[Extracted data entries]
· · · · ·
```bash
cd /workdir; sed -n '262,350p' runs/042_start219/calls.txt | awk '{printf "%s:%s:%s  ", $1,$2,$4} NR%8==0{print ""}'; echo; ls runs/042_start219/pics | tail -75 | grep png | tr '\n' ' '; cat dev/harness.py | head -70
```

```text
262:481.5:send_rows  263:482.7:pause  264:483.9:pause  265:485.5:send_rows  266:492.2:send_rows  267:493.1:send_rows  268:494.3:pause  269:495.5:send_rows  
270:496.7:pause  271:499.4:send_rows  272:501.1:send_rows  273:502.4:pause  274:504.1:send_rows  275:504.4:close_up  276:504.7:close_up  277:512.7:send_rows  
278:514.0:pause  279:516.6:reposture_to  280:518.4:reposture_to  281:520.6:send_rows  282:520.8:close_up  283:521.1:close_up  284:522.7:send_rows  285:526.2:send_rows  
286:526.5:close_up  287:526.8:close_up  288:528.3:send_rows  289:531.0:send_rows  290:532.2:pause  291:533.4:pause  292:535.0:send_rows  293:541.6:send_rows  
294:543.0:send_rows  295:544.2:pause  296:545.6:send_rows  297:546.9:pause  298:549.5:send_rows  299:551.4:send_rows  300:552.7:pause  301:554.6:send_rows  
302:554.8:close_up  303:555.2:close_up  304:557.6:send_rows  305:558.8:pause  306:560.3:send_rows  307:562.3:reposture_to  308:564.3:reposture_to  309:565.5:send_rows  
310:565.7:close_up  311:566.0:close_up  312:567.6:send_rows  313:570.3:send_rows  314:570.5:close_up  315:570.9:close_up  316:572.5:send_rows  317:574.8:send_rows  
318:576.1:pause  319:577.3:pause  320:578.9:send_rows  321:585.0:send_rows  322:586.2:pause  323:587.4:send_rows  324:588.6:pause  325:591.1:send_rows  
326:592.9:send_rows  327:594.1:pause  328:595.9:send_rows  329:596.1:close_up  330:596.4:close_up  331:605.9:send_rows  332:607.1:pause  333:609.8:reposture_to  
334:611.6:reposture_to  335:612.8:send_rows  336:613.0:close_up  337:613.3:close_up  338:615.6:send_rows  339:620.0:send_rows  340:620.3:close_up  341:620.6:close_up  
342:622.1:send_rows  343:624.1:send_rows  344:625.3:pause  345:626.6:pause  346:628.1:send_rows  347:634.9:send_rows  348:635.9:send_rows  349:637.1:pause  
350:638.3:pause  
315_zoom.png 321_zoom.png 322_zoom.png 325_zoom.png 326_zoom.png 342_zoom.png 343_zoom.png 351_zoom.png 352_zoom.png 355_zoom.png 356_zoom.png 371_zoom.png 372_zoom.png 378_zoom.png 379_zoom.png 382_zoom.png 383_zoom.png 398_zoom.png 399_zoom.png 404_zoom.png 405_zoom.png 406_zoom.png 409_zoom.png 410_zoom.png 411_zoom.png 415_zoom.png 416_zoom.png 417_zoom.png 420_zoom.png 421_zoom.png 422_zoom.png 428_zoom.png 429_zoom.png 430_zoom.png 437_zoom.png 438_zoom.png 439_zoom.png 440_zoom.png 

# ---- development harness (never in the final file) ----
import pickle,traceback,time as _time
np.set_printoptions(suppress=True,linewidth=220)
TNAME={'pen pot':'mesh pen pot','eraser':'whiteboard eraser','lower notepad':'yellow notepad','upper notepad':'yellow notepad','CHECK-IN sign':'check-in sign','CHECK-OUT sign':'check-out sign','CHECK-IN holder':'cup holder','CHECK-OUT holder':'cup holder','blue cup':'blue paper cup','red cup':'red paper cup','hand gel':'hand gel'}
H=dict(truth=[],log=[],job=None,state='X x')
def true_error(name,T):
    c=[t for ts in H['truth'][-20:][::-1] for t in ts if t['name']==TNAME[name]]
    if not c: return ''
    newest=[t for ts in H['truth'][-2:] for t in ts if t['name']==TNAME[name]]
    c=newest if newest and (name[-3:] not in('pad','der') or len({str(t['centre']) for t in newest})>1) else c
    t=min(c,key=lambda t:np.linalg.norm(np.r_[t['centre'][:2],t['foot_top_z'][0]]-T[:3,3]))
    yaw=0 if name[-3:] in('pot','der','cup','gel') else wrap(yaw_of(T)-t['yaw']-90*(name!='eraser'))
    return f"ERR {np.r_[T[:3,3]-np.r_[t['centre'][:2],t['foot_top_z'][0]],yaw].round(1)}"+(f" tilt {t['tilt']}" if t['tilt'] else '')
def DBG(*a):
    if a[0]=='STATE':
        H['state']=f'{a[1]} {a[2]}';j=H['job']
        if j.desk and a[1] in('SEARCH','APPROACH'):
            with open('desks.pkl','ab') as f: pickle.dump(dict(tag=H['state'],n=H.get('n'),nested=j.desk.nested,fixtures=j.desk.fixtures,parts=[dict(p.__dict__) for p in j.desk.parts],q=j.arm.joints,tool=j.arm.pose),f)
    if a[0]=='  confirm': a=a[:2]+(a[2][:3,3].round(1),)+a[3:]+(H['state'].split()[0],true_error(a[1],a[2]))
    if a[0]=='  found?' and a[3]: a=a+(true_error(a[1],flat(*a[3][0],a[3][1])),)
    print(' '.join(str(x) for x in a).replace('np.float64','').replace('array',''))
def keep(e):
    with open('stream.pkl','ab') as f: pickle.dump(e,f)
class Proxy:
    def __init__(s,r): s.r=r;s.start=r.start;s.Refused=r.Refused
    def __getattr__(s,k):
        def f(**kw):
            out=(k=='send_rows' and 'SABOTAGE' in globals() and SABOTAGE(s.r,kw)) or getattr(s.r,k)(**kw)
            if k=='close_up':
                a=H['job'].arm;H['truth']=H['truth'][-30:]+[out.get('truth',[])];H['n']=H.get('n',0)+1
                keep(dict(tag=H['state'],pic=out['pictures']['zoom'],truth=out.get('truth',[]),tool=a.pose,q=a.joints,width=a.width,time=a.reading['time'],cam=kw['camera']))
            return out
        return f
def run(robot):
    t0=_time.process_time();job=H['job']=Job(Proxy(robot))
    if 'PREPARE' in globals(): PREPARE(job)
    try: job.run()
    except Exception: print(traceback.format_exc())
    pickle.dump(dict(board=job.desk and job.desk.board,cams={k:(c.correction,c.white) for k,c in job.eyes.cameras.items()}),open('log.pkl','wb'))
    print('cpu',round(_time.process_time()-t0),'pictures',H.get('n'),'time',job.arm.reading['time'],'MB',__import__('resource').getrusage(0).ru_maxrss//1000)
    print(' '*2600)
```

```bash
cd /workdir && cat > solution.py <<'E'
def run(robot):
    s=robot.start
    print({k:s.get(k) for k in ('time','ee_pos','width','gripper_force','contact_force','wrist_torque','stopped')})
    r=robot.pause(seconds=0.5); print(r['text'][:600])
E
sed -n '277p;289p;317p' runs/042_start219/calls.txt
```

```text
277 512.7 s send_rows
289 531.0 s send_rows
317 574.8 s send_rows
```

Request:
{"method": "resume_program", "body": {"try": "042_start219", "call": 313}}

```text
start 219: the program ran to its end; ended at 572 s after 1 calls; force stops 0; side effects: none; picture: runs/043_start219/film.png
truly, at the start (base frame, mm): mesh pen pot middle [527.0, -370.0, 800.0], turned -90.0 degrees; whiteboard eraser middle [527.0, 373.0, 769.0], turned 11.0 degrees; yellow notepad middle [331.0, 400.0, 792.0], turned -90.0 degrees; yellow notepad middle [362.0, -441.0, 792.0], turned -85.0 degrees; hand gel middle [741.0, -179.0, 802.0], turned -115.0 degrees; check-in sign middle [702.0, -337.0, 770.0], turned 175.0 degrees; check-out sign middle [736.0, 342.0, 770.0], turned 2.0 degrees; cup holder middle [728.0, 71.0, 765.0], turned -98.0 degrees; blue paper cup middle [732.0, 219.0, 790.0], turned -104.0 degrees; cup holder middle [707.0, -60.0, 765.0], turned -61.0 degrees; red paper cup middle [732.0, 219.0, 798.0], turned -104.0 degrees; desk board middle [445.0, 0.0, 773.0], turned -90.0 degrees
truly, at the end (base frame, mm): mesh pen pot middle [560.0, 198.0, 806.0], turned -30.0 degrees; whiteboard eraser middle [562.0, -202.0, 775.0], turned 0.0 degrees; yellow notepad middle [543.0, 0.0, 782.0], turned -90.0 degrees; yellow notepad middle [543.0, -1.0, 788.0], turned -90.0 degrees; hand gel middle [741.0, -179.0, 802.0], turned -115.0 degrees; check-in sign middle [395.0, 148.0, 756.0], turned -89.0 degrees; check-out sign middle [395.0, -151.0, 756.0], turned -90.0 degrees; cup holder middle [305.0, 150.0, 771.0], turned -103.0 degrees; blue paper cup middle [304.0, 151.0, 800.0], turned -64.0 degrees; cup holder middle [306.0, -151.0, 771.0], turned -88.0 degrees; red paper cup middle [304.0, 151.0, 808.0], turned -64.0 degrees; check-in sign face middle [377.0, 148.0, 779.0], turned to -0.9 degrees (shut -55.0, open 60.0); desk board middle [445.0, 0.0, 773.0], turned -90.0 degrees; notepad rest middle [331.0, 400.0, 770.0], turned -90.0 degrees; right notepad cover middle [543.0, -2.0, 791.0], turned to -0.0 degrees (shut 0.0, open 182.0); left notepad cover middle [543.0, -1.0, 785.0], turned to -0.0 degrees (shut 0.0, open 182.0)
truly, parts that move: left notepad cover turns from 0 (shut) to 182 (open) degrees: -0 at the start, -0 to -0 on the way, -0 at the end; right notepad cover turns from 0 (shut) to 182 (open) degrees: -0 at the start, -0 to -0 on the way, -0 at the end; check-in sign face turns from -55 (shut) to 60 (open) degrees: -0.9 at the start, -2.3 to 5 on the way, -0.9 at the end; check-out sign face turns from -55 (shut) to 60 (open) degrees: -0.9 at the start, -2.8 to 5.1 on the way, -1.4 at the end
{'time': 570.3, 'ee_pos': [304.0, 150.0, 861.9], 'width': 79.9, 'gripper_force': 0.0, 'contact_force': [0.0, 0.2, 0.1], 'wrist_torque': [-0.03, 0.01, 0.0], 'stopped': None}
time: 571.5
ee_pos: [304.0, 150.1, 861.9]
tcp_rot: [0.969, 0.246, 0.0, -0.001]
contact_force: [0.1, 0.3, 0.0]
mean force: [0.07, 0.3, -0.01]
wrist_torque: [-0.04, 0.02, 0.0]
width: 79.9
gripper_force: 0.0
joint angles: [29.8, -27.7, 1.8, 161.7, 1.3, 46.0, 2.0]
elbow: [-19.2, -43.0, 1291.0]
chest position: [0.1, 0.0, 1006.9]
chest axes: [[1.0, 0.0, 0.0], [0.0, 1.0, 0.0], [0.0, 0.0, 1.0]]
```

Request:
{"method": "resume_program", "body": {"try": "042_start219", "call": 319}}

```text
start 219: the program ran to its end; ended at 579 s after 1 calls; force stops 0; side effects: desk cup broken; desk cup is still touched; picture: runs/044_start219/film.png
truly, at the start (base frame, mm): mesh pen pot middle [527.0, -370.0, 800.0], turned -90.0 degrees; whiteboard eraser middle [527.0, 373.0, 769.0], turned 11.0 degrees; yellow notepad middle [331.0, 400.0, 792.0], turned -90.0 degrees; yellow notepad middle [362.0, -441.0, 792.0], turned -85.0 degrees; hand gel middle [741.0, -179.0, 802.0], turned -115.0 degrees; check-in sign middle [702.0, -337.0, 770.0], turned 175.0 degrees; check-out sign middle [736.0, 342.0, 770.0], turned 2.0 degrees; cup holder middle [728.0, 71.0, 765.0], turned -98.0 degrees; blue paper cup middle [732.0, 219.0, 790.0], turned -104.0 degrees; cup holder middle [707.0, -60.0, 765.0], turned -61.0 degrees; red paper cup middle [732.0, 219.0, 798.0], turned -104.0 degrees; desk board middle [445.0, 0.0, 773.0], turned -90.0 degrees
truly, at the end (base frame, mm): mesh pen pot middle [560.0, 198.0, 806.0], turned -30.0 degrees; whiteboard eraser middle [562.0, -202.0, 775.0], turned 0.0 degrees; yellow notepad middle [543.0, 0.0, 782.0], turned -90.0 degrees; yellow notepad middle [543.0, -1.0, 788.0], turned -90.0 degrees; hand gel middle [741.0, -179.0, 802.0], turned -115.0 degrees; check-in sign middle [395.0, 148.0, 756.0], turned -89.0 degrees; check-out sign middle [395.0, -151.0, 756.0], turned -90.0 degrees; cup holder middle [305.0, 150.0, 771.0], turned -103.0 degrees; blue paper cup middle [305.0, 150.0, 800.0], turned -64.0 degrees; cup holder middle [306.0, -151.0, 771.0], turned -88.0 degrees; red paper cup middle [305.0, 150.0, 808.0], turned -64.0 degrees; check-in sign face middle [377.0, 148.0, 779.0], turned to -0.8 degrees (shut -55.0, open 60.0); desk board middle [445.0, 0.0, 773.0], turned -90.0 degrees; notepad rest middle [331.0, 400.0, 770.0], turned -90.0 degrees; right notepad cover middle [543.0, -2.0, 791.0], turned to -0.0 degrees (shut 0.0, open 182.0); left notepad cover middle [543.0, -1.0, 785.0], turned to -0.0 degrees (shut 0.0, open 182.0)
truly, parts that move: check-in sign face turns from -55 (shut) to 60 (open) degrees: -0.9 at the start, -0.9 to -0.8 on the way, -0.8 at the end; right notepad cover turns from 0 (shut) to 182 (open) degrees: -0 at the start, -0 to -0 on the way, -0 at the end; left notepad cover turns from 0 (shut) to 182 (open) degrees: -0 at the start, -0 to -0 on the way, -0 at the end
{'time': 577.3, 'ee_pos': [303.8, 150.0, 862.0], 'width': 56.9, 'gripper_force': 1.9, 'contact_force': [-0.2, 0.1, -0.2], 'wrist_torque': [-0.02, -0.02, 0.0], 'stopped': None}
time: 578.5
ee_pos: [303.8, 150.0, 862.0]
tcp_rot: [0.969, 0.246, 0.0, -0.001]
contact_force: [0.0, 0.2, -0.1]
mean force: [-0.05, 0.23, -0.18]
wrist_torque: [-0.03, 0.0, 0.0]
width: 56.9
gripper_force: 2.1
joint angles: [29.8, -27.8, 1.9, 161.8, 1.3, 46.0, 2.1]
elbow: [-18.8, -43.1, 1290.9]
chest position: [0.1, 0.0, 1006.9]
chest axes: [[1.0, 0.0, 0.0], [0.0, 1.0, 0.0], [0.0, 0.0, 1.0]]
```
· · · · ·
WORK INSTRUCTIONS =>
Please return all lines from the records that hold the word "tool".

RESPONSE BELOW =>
            with open('desks.pkl','ab') as f: pickle.dump(dict(tag=H['state'],n=H.get('n'),nested=j.desk.nested,fixtures=j.desk.fixtures,parts=[dict(p.__dict__) for p in j.desk.parts],q=j.arm.joints,tool=j.arm.pose),f)
                keep(dict(tag=H['state'],pic=out['pictures']['zoom'],truth=out.get('truth',[]),tool=a.pose,q=a.joints,width=a.width,time=a.reading['time'],cam=kw['camera']))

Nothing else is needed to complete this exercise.